Sergeant Wilson Lau then came up with a plan for two officers to distract Hogg through the broken passenger side window while another officer broke the driver’s side window with a crowbar. Rhodes was to provide lethal cover from the front of the car, pointing her gun at Hogg through the windshield. Officer Daniel Cornejo-Valdivia was assigned to hit Hogg with a Taser as soon as the window was shattered. Cornejo-Valdivia yelled “Taser, Taser” and fired after the window was broken, but he didn’t realize Hogg had been shot by Rhodes until after they pulled him through the broken window.
There were differing accounts among the officers as to whether Hogg had actually been hit with the Taser as he was shot by Rhodes. Rhodes told investigators that Taser prongs were still in Hogg as the other officers pulled him through the broken driver’s side window. But Cornejo-Valdivia, the officer who fired the Taser, was unsure whether he hit Hogg. At least one other officer said Hogg was not hit with the Taser.

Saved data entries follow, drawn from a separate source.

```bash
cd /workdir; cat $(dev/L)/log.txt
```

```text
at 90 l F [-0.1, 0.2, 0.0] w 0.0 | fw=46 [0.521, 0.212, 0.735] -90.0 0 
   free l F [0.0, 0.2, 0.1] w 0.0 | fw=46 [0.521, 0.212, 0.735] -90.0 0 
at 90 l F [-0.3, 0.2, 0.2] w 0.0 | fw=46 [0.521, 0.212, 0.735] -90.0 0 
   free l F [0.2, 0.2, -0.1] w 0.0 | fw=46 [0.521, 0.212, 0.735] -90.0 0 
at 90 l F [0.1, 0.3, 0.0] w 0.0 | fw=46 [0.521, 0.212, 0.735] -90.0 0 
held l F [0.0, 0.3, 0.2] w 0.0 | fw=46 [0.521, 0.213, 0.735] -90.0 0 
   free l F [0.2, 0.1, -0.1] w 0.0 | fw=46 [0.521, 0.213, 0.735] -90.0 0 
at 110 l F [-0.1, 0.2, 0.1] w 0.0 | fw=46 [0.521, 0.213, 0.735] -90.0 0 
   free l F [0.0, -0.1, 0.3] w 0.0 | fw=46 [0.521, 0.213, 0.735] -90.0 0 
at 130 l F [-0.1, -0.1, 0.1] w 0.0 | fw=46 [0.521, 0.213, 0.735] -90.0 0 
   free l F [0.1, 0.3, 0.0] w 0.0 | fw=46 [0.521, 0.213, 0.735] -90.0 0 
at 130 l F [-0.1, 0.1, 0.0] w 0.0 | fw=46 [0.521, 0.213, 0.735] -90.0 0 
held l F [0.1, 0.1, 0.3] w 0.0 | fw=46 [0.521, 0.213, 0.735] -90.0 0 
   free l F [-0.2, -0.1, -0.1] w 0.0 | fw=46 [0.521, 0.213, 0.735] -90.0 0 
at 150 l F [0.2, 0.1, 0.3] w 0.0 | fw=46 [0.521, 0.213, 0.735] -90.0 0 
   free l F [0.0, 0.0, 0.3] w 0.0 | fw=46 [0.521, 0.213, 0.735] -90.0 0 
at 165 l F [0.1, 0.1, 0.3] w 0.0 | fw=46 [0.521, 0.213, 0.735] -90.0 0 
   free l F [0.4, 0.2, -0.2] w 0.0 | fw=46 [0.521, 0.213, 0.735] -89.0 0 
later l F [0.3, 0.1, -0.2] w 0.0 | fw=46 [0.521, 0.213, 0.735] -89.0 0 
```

There also seems to be some doubt as to whether Rhodes yelled commands at Hogg before shooting him. According to the DA’s summary of the shooting, Rhodes yelled “put your hands up” twice before she shot, but when she was interviewed Rhodes said she didn’t remember yelling any commands.
Radio traffic indicates police moved in to take Hogg into custody just before 8:45 a.m. “They’re taking the suspect into custody right now,” one officer said over the radio. Moments later an officer can be heard saying “get medical here right now.”
Hogg was rushed to a hospital but died later that day. An autopsy showed he had a single bullet wound in his chest. The round had damaged his kidney, lungs and aorta before becoming lodged in his spine. There was alcohol and opioid pain medication found in his system. Hogg had been shot once before in an undated incident, according to his autopsy report. Another bullet from the previous shooting was found still lodged in his right pubic bone. The bullet fired from officer Rhodes’ gun was determined to be his cause of death.
Since the shooting, two separate lawsuits have been filed in federal court by Hogg’s survivors. The first, filed on October 30, is on behalf of Hogg’s mother, Allene Hutchinson and his unnamed daughter with Desiree Richards. The other was filed on April 2 on behalf of Hogg’s unnamed son, who has a different guardian, Teandre Butler.
“We don’t think the shooting was justified,” said Burris, who represents the family in the second lawsuit. Burris said the officers used improper tactics of confrontation in shooting beanbags at the car, breaking out the windows and firing a Taser at Hogg in an effort to wake him up. “What do you expect the person to do?”